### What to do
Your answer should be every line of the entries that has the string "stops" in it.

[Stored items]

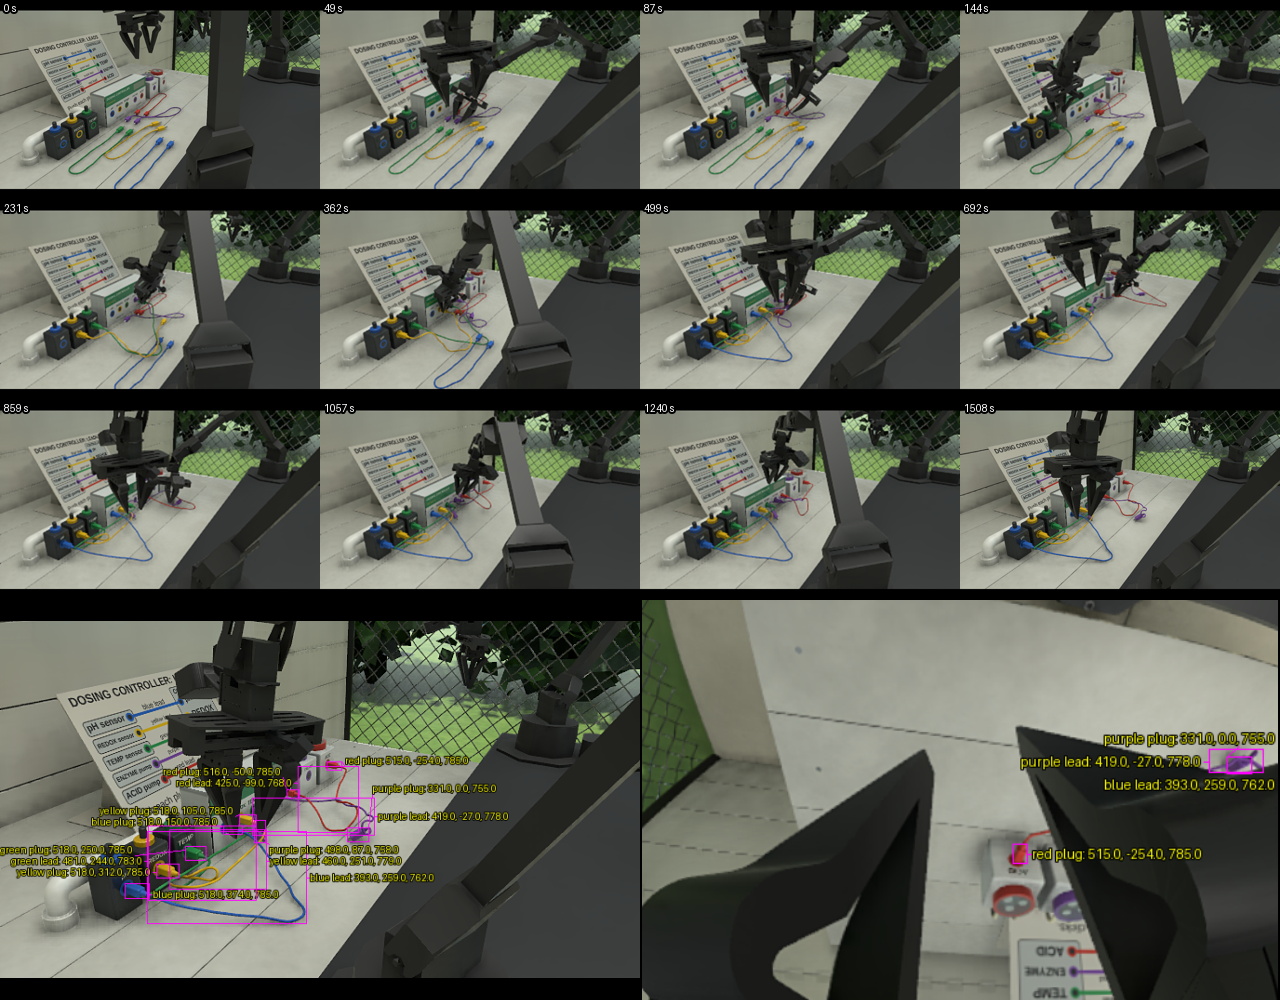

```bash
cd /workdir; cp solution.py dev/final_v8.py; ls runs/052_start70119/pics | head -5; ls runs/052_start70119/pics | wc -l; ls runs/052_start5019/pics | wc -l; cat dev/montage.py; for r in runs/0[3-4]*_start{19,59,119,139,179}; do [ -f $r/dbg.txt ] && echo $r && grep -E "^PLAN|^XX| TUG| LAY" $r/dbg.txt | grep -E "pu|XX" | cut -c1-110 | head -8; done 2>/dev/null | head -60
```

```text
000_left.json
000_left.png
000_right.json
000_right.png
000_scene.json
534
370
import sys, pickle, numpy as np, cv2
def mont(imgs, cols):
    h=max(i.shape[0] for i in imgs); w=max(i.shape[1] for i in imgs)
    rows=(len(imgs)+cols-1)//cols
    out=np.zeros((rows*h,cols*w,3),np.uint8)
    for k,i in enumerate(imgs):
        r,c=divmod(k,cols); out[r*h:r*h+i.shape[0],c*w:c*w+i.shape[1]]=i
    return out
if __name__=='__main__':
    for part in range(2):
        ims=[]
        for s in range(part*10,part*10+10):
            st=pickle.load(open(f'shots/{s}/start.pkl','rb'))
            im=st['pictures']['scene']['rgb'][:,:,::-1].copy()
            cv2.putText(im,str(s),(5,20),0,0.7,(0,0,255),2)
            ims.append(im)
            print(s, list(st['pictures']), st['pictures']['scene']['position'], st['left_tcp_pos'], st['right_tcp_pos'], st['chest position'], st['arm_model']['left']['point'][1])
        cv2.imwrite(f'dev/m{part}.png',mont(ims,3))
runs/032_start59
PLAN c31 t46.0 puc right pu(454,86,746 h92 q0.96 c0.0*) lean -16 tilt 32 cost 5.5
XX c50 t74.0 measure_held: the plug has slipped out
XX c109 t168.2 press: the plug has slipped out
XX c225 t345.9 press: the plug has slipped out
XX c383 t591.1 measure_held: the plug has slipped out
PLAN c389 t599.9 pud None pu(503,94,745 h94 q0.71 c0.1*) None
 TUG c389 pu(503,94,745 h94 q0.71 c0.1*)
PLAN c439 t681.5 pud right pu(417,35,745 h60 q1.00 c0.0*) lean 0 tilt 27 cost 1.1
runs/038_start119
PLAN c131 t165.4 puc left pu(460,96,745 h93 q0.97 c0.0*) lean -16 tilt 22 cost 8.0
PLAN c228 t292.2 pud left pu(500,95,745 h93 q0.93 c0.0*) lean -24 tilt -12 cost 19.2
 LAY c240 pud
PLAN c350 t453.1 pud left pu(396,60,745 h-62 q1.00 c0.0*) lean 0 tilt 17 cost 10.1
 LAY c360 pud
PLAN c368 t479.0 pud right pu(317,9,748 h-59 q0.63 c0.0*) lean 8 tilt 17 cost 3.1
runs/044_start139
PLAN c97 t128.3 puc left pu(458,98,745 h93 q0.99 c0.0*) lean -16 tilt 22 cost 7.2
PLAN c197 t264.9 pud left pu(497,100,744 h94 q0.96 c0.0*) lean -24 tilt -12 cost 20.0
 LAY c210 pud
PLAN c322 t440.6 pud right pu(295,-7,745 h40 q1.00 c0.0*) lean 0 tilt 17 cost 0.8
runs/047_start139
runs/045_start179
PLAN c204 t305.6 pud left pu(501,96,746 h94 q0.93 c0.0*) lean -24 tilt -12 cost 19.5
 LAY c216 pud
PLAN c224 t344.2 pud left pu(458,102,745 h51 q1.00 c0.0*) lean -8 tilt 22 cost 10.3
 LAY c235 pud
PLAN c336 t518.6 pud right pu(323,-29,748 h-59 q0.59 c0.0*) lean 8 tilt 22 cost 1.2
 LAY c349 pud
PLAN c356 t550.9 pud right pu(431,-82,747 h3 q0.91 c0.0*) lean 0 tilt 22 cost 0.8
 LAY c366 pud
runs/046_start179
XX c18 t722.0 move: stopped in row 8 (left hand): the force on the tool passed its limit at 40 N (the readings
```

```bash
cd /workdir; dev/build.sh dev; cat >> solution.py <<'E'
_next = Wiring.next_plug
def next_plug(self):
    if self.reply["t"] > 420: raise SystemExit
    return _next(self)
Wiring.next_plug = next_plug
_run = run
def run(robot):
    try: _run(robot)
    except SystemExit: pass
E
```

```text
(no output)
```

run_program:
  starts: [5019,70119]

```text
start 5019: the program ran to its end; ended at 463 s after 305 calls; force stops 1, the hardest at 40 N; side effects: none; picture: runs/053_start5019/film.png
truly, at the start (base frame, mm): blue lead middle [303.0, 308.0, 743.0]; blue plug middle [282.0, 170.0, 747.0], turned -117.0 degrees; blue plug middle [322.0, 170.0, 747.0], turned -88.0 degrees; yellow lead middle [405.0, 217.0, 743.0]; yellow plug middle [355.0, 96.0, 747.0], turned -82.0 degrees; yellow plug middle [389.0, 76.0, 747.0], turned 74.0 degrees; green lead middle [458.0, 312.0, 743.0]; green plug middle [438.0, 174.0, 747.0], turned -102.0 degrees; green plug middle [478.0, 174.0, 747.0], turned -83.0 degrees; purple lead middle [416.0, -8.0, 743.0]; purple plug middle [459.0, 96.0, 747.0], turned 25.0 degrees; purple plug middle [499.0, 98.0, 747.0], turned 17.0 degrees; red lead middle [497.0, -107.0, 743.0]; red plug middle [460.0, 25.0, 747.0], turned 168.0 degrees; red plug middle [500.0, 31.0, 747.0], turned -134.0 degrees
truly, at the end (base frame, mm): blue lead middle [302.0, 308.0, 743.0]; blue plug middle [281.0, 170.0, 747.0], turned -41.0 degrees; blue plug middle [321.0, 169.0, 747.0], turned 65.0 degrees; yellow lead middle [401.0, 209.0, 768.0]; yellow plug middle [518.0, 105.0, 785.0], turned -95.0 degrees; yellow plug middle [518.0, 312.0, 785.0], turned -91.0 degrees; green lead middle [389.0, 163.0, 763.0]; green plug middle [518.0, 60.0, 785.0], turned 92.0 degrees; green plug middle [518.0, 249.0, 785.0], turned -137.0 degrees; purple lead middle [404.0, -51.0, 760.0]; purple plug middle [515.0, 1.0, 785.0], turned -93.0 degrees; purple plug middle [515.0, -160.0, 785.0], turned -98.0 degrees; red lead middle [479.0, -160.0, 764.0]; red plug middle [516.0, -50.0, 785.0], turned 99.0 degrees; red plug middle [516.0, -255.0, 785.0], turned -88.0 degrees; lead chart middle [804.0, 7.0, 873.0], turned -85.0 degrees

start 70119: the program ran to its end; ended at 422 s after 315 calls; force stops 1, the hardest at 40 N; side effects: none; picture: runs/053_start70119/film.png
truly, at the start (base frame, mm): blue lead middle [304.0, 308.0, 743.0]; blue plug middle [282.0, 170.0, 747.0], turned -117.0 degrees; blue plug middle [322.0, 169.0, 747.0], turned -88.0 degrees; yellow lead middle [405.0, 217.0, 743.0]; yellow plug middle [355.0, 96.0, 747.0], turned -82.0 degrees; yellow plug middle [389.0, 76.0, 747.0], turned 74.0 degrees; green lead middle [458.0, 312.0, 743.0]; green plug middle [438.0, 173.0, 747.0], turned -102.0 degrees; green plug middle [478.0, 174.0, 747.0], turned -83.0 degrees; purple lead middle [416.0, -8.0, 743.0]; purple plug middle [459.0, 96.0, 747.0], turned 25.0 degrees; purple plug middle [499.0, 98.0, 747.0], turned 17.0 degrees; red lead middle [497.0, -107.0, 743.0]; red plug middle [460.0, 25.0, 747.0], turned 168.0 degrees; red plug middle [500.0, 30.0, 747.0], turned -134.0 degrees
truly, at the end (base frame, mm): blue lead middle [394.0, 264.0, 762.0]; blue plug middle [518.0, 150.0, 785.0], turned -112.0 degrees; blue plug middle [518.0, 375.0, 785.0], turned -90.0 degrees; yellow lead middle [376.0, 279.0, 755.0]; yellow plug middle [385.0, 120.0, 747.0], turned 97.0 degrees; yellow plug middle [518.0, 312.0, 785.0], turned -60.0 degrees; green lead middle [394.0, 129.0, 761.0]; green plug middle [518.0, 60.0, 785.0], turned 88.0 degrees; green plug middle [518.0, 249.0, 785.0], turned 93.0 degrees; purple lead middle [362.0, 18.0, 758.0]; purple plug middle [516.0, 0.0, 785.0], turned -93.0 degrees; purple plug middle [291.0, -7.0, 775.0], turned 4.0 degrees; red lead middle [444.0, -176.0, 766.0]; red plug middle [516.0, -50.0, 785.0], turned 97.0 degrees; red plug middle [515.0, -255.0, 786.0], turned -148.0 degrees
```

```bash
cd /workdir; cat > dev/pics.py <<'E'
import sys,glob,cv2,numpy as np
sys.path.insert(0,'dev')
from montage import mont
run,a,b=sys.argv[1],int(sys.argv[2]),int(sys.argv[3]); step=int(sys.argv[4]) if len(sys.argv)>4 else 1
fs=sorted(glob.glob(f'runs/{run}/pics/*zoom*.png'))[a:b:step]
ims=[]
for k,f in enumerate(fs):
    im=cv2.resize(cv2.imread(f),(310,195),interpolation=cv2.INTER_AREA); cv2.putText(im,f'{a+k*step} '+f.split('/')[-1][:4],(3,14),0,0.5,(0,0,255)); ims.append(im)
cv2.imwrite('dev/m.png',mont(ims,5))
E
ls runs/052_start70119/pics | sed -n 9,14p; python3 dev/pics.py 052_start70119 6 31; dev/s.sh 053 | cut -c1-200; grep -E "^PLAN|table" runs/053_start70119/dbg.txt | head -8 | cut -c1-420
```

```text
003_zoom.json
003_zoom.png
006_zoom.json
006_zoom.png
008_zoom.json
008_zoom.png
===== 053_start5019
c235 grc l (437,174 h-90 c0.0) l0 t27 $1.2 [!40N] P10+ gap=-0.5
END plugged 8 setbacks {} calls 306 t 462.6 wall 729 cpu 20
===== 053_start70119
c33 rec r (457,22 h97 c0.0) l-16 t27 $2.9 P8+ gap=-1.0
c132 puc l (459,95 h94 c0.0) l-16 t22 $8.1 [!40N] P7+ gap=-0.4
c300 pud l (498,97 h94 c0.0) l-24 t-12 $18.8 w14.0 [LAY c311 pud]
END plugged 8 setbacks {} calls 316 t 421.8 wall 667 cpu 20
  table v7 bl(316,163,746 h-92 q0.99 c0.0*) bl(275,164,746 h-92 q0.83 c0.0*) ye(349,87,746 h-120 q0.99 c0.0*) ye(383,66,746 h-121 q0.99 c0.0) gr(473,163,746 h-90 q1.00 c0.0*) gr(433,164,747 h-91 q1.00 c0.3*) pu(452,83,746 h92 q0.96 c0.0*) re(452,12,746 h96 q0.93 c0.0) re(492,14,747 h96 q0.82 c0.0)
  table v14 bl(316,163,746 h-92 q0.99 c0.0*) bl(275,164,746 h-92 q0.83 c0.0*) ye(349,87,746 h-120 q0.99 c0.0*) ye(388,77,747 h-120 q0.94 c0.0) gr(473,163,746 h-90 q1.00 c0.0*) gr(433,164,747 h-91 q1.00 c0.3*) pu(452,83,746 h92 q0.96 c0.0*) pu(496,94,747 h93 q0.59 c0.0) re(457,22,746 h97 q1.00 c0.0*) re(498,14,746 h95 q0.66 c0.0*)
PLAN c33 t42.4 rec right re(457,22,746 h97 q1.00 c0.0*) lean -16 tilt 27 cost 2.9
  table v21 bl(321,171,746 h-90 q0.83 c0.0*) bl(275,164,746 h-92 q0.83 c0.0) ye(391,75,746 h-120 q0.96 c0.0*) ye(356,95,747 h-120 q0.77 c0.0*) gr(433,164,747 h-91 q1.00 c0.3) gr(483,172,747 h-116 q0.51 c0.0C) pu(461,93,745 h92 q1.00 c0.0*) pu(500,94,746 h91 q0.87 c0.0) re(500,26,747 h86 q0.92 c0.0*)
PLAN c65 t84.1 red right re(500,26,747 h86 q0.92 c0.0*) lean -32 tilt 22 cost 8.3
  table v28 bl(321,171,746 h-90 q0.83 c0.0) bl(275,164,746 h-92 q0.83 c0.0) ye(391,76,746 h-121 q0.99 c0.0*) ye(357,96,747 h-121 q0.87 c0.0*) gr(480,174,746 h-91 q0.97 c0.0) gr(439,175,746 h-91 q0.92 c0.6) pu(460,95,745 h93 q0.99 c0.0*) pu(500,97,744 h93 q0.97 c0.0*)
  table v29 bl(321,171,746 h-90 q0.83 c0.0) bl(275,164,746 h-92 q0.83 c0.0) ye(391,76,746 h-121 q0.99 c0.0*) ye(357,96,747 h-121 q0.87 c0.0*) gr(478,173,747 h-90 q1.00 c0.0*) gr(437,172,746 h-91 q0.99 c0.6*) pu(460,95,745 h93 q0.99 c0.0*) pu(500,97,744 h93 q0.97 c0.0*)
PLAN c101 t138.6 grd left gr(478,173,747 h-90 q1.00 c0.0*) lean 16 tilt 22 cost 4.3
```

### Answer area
start 5019: the program ran to its end; ended at 463 s after 305 calls; force stops 1, the hardest at 40 N; side effects: none; picture: runs/053_start5019/film.png
start 70119: the program ran to its end; ended at 422 s after 315 calls; force stops 1, the hardest at 40 N; side effects: none; picture: runs/053_start70119/film.png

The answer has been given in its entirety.